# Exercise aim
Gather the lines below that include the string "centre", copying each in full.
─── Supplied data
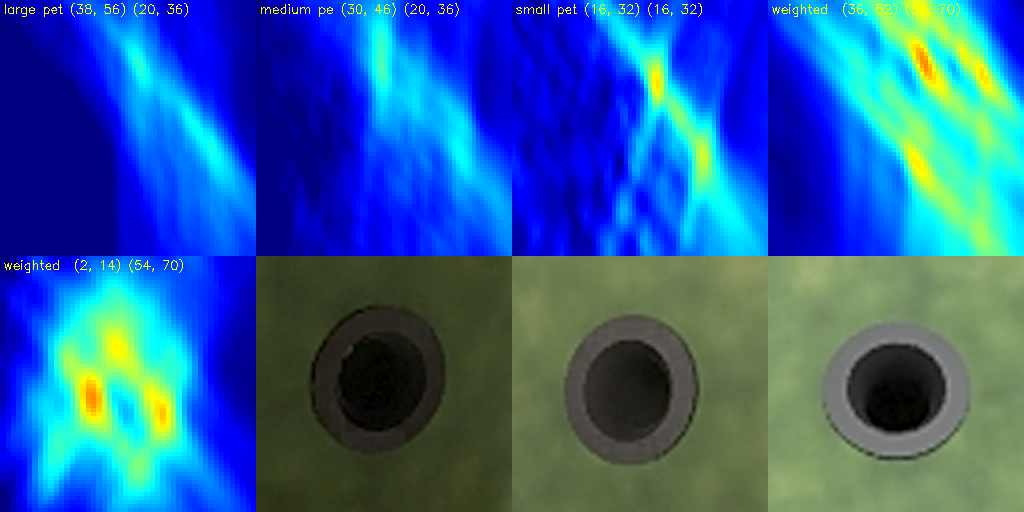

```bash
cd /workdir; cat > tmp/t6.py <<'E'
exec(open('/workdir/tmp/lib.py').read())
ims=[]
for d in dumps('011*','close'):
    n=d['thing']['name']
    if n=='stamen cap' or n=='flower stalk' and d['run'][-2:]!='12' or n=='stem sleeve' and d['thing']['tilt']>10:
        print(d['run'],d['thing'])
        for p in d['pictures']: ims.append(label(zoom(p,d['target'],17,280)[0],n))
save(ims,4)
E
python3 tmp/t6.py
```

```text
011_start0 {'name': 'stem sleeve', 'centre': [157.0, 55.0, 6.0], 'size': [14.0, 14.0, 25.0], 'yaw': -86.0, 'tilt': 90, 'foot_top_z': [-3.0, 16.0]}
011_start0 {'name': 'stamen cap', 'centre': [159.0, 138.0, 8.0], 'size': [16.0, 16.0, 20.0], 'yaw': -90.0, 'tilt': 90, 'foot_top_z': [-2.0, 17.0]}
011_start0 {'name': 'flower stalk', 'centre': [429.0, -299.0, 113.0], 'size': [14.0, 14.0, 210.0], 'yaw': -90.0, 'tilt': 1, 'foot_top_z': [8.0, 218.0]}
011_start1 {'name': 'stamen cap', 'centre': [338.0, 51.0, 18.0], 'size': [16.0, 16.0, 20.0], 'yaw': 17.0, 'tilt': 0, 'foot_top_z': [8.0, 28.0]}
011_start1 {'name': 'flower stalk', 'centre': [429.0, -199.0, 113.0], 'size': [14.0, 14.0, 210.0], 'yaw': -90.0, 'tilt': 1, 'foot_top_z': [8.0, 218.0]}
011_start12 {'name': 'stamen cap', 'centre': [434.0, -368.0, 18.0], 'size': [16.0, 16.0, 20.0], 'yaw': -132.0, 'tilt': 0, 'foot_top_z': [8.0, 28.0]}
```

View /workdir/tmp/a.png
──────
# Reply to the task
011_start0 {'name': 'stem sleeve', 'centre': [157.0, 55.0, 6.0], 'size': [14.0, 14.0, 25.0], 'yaw': -86.0, 'tilt': 90, 'foot_top_z': [-3.0, 16.0]}
011_start0 {'name': 'stamen cap', 'centre': [159.0, 138.0, 8.0], 'size': [16.0, 16.0, 20.0], 'yaw': -90.0, 'tilt': 90, 'foot_top_z': [-2.0, 17.0]}
011_start0 {'name': 'flower stalk', 'centre': [429.0, -299.0, 113.0], 'size': [14.0, 14.0, 210.0], 'yaw': -90.0, 'tilt': 1, 'foot_top_z': [8.0, 218.0]}
011_start1 {'name': 'stamen cap', 'centre': [338.0, 51.0, 18.0], 'size': [16.0, 16.0, 20.0], 'yaw': 17.0, 'tilt': 0, 'foot_top_z': [8.0, 28.0]}
011_start1 {'name': 'flower stalk', 'centre': [429.0, -199.0, 113.0], 'size': [14.0, 14.0, 210.0], 'yaw': -90.0, 'tilt': 1, 'foot_top_z': [8.0, 218.0]}
011_start12 {'name': 'stamen cap', 'centre': [434.0, -368.0, 18.0], 'size': [16.0, 16.0, 20.0], 'yaw': -132.0, 'tilt': 0, 'foot_top_z': [8.0, 28.0]}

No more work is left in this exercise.